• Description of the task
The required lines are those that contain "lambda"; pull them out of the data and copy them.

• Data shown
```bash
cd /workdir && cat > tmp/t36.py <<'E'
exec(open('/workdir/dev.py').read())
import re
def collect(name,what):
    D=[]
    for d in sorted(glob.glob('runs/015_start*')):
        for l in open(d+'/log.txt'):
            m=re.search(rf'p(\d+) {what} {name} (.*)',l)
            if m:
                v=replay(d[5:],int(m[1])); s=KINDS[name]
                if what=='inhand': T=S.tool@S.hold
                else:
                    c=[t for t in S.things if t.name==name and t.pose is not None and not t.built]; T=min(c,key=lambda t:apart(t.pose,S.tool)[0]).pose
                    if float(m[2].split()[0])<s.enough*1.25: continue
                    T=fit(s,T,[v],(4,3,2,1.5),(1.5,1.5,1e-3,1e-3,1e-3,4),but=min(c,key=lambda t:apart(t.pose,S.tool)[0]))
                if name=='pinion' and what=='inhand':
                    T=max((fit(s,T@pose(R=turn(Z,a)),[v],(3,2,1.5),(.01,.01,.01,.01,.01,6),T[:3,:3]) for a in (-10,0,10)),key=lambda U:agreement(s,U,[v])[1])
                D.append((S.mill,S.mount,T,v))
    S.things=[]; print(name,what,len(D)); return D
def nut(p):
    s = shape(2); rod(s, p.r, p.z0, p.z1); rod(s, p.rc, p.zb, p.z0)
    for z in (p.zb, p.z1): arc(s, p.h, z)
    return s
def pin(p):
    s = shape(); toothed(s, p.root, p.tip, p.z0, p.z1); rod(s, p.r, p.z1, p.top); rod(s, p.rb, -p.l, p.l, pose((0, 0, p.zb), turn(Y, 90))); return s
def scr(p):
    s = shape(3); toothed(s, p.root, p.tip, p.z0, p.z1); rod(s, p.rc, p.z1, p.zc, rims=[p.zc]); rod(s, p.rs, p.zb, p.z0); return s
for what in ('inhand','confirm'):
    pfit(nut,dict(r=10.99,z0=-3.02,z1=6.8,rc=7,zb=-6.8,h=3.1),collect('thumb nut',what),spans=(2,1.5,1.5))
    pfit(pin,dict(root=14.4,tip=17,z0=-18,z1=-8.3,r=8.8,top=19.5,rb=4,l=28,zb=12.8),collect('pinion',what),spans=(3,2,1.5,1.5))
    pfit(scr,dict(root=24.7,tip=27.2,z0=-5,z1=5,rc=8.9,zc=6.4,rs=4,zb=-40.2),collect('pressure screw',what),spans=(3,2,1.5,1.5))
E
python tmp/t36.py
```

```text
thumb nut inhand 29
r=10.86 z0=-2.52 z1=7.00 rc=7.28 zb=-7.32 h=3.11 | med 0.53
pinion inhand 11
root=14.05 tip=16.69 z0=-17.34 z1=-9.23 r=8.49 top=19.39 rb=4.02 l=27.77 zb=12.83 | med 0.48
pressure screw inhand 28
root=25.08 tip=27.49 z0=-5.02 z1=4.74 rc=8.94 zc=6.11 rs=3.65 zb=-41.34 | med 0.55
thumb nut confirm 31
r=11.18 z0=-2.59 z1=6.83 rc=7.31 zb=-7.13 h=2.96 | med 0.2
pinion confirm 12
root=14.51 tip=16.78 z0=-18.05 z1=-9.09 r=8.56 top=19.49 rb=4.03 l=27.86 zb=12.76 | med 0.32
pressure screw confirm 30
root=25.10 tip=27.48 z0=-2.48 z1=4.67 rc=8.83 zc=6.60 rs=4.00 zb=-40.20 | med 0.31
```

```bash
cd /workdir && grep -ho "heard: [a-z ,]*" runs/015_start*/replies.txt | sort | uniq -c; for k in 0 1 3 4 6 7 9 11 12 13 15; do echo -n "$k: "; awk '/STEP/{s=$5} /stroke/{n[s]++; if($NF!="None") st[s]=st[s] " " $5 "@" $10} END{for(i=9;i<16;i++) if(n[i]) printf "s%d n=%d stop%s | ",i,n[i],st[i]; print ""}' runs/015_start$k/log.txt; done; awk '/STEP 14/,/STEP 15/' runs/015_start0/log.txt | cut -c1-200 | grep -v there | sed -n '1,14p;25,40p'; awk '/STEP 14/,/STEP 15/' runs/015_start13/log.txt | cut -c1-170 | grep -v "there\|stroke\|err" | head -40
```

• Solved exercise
                    c=[t for t in S.things if t.name==name and t.pose is not None and not t.built]; T=min(c,key=lambda t:apart(t.pose,S.tool)[0]).pose
                    T=fit(s,T,[v],(4,3,2,1.5),(1.5,1.5,1e-3,1e-3,1e-3,4),but=min(c,key=lambda t:apart(t.pose,S.tool)[0]))
                    T=max((fit(s,T@pose(R=turn(Z,a)),[v],(3,2,1.5),(.01,.01,.01,.01,.01,6),T[:3,:3]) for a in (-10,0,10)),key=lambda U:agreement(s,U,[v])[1])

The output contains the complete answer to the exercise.